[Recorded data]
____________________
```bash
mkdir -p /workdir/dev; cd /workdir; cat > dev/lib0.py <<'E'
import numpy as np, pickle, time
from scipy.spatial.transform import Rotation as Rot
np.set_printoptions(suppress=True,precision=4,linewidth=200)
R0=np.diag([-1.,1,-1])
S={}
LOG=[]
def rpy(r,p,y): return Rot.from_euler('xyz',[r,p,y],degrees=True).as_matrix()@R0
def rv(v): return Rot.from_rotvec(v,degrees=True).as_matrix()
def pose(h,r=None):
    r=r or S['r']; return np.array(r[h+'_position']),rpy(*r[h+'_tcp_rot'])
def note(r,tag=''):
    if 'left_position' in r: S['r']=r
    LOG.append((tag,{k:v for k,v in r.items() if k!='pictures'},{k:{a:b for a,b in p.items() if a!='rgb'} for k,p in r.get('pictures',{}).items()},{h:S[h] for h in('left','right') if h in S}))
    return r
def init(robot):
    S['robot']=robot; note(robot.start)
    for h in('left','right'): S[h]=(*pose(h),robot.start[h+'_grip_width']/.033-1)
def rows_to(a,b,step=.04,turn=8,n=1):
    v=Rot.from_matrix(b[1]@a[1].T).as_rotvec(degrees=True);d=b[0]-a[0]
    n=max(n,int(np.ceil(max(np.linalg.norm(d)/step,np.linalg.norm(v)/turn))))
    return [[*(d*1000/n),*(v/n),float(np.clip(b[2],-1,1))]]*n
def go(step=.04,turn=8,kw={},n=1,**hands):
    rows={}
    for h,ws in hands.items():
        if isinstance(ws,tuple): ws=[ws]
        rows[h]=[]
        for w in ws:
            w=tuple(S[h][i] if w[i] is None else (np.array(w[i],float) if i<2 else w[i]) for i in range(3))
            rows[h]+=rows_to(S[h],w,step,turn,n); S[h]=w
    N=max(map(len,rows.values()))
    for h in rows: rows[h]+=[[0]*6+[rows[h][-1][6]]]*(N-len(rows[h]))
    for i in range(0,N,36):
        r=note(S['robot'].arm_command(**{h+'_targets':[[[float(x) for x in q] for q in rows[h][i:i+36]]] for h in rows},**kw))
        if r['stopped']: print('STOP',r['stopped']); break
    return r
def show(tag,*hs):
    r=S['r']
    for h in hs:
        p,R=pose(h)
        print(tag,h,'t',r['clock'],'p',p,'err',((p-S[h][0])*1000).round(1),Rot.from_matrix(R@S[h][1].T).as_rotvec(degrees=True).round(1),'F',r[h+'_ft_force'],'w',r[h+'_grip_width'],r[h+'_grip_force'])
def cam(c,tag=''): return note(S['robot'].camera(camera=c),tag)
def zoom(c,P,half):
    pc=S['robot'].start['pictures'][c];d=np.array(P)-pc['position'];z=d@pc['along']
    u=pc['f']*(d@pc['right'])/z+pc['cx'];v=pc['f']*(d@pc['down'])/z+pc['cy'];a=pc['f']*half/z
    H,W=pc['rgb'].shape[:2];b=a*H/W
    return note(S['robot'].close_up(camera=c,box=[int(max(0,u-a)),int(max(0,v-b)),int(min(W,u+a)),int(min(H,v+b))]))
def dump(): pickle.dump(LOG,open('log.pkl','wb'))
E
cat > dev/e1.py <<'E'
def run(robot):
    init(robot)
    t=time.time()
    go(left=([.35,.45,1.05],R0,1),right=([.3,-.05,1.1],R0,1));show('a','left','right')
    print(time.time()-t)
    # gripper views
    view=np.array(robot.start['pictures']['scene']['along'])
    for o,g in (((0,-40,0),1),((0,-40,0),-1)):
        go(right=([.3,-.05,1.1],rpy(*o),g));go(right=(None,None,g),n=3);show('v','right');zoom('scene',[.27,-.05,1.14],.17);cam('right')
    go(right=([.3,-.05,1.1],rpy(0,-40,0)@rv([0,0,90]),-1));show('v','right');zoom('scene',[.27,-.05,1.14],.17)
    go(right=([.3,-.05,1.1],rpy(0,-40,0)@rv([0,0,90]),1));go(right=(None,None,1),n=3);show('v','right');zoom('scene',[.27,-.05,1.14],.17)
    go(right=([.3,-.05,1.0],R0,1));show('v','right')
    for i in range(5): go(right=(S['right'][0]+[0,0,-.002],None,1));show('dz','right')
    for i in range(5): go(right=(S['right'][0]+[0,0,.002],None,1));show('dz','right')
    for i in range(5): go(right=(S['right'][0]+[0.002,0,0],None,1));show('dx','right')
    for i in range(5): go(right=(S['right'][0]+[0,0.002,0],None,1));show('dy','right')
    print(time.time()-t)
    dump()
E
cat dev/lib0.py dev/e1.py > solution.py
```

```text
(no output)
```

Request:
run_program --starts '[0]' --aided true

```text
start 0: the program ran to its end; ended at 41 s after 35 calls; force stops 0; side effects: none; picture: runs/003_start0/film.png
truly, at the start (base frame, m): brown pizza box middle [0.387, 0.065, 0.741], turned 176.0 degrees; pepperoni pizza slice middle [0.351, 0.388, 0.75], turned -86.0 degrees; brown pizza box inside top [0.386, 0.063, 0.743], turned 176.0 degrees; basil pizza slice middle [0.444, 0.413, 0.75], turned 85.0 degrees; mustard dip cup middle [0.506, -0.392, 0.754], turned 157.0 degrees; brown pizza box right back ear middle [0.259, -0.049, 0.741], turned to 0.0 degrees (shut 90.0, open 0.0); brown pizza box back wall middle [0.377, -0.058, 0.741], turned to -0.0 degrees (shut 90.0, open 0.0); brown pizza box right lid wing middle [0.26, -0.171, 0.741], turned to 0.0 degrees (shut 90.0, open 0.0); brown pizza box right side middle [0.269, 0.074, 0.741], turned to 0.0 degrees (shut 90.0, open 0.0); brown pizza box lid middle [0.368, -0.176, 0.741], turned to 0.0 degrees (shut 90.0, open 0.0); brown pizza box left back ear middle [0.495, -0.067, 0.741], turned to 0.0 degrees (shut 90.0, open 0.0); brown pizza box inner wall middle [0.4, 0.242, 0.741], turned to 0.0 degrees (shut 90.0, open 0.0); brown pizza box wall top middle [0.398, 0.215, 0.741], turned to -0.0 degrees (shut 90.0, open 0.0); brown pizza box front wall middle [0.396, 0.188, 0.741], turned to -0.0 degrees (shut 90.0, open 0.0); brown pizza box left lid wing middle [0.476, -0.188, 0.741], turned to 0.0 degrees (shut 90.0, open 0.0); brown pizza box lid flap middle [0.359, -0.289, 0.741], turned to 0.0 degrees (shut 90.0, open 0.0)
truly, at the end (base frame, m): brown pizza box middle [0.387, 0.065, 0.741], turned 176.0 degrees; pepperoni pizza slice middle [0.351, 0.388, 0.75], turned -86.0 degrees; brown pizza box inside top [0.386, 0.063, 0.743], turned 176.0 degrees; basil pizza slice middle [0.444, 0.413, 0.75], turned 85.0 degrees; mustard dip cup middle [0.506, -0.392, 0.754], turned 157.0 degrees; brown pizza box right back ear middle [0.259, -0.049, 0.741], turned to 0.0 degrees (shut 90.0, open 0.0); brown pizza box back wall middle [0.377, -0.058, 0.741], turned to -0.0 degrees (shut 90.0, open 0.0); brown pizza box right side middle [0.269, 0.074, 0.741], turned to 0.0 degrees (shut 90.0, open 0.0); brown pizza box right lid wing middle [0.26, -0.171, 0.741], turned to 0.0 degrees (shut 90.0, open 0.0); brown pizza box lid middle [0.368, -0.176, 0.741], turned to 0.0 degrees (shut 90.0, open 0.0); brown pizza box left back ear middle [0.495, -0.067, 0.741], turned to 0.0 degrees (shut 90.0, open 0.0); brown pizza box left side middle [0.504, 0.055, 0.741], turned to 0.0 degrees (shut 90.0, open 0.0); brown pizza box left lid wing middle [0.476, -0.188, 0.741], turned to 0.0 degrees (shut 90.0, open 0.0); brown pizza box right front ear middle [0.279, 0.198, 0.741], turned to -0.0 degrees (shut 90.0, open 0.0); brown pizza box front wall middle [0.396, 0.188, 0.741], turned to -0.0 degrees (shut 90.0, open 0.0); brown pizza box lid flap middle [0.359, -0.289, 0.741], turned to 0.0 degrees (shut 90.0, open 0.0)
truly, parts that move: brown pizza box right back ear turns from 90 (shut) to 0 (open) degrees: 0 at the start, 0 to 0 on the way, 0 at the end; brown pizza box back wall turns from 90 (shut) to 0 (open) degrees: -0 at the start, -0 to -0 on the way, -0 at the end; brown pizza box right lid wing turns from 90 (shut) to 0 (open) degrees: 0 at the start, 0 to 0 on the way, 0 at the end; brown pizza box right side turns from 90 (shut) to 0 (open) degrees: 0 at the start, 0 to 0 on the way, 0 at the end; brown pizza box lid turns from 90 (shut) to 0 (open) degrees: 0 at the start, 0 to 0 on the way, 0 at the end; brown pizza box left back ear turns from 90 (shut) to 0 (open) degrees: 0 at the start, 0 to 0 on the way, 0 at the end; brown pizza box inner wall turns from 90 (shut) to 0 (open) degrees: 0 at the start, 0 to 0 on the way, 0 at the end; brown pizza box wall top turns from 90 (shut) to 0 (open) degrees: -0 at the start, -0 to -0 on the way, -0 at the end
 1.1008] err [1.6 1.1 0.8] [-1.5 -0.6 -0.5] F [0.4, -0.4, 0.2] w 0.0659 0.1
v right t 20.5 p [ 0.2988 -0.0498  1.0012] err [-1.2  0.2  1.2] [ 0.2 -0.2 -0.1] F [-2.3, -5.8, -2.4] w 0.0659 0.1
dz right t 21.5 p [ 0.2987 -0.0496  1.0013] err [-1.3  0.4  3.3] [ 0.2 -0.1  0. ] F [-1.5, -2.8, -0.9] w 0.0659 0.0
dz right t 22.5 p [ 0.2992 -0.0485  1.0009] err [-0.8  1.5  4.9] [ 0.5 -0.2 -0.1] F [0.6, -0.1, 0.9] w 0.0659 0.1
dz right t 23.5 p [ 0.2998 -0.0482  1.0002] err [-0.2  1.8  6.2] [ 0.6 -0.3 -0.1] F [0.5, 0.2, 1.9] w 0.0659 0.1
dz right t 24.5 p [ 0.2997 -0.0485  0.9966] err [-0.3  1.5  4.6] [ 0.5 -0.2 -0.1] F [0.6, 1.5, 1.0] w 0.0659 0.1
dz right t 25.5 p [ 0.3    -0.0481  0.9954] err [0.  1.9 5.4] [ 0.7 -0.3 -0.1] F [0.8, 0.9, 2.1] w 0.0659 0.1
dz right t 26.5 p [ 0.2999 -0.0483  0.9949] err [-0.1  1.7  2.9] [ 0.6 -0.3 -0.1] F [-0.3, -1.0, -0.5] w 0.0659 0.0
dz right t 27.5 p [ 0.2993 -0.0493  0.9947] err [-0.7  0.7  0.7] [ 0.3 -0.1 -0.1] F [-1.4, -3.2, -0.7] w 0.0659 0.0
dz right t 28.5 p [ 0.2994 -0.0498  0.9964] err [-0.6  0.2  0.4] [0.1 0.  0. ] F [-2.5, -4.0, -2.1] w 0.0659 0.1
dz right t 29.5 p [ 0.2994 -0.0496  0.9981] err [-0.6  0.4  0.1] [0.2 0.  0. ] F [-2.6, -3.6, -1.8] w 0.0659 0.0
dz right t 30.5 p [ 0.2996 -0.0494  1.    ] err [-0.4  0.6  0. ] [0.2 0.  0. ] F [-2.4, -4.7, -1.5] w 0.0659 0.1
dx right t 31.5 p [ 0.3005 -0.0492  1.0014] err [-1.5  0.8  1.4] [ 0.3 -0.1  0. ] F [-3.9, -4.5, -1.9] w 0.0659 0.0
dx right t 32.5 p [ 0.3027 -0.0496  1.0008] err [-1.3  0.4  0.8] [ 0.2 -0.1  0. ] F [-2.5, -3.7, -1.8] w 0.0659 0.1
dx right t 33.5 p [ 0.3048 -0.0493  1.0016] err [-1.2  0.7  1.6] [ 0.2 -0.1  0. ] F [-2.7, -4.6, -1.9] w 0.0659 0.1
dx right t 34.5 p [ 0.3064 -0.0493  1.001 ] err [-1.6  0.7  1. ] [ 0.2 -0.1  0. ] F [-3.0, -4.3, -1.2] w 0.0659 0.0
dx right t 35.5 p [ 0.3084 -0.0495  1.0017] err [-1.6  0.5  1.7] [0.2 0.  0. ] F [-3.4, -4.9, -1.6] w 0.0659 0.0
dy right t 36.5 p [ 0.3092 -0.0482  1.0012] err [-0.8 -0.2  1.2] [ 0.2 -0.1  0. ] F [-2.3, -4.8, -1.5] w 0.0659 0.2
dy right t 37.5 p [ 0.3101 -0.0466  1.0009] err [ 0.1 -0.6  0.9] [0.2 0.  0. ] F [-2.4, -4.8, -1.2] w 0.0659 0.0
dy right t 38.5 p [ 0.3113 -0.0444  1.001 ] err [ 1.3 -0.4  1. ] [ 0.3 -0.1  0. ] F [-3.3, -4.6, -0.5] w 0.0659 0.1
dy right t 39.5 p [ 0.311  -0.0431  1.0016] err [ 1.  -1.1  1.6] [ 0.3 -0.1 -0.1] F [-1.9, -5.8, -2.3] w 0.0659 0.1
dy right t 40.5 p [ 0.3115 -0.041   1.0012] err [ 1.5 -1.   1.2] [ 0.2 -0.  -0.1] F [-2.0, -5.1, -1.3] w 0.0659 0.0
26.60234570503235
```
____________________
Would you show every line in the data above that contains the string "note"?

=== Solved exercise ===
def note(r,tag=''):
    S['robot']=robot; note(robot.start)
        r=note(S['robot'].arm_command(**{h+'_targets':[[[float(x) for x in q] for q in rows[h][i:i+36]]] for h in rows},**kw))
def cam(c,tag=''): return note(S['robot'].camera(camera=c),tag)
    return note(S['robot'].close_up(camera=c,box=[int(max(0,u-a)),int(max(0,v-b)),int(min(W,u+a)),int(min(H,v+b))]))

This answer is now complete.